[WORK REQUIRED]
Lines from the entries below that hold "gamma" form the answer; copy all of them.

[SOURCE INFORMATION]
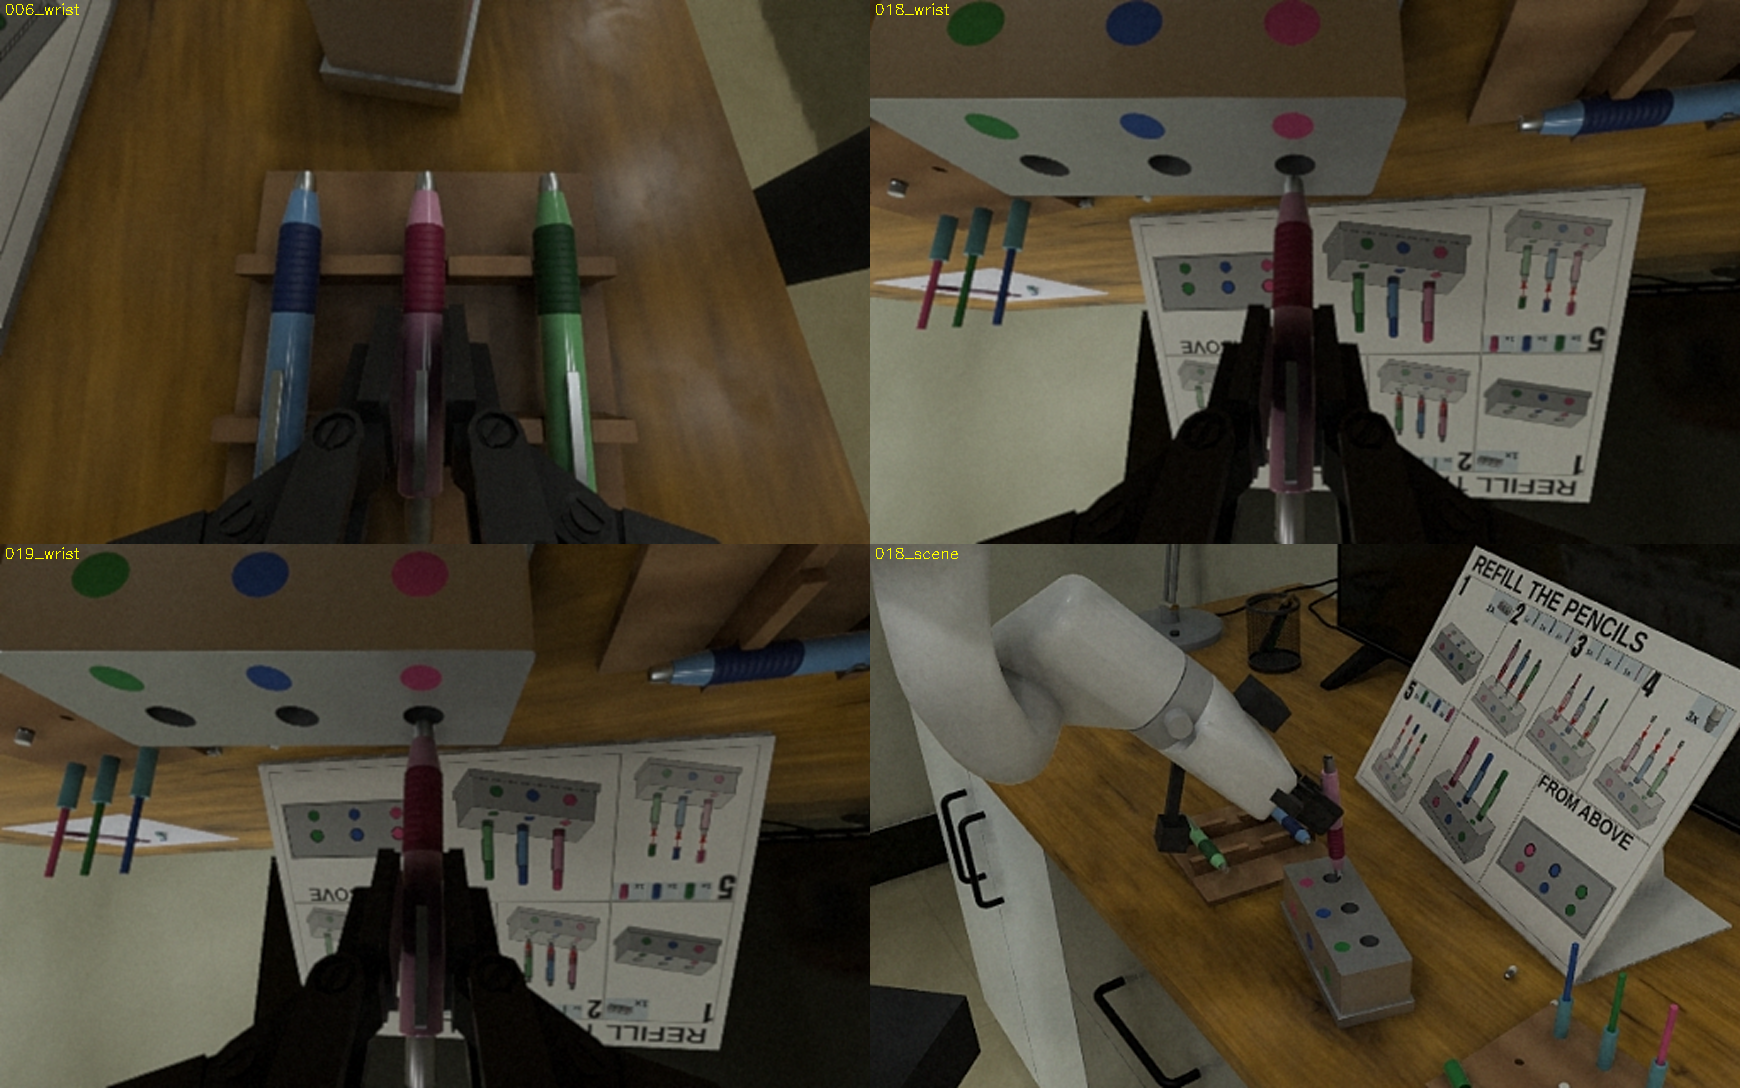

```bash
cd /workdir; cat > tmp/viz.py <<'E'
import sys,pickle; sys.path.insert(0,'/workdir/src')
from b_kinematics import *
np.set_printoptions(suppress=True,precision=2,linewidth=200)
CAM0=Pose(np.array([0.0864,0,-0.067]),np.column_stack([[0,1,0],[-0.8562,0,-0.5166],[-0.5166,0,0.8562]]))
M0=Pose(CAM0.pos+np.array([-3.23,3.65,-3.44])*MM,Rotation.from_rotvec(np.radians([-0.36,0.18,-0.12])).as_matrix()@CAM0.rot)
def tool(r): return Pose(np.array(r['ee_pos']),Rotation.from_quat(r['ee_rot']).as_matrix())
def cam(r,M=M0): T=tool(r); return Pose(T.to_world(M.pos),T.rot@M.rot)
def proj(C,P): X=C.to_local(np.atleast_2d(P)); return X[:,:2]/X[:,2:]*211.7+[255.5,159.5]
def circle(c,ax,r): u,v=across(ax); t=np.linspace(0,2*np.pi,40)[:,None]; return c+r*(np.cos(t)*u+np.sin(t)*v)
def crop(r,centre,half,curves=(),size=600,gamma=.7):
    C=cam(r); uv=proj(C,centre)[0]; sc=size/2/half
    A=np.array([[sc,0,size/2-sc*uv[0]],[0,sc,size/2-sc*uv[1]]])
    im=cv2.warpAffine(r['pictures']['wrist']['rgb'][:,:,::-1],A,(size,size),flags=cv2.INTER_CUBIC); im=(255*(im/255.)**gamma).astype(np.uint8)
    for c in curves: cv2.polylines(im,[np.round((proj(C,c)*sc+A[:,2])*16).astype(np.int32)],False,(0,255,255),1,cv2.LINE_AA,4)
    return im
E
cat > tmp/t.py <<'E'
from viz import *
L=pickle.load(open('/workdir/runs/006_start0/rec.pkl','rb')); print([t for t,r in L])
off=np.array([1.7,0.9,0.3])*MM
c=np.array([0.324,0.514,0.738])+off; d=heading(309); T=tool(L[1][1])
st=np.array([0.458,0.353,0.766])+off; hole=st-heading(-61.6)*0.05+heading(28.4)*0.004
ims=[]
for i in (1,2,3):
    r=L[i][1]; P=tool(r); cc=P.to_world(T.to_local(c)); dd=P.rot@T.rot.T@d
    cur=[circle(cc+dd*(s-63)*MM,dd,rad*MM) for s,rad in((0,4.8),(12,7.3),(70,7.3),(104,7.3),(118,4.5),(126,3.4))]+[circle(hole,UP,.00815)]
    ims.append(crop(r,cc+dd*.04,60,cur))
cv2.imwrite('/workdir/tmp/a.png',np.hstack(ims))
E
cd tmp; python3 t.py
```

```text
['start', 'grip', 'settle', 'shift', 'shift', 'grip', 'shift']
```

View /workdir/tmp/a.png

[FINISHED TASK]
def crop(r,centre,half,curves=(),size=600,gamma=.7):
    im=cv2.warpAffine(r['pictures']['wrist']['rgb'][:,:,::-1],A,(size,size),flags=cv2.INTER_CUBIC); im=(255*(im/255.)**gamma).astype(np.uint8)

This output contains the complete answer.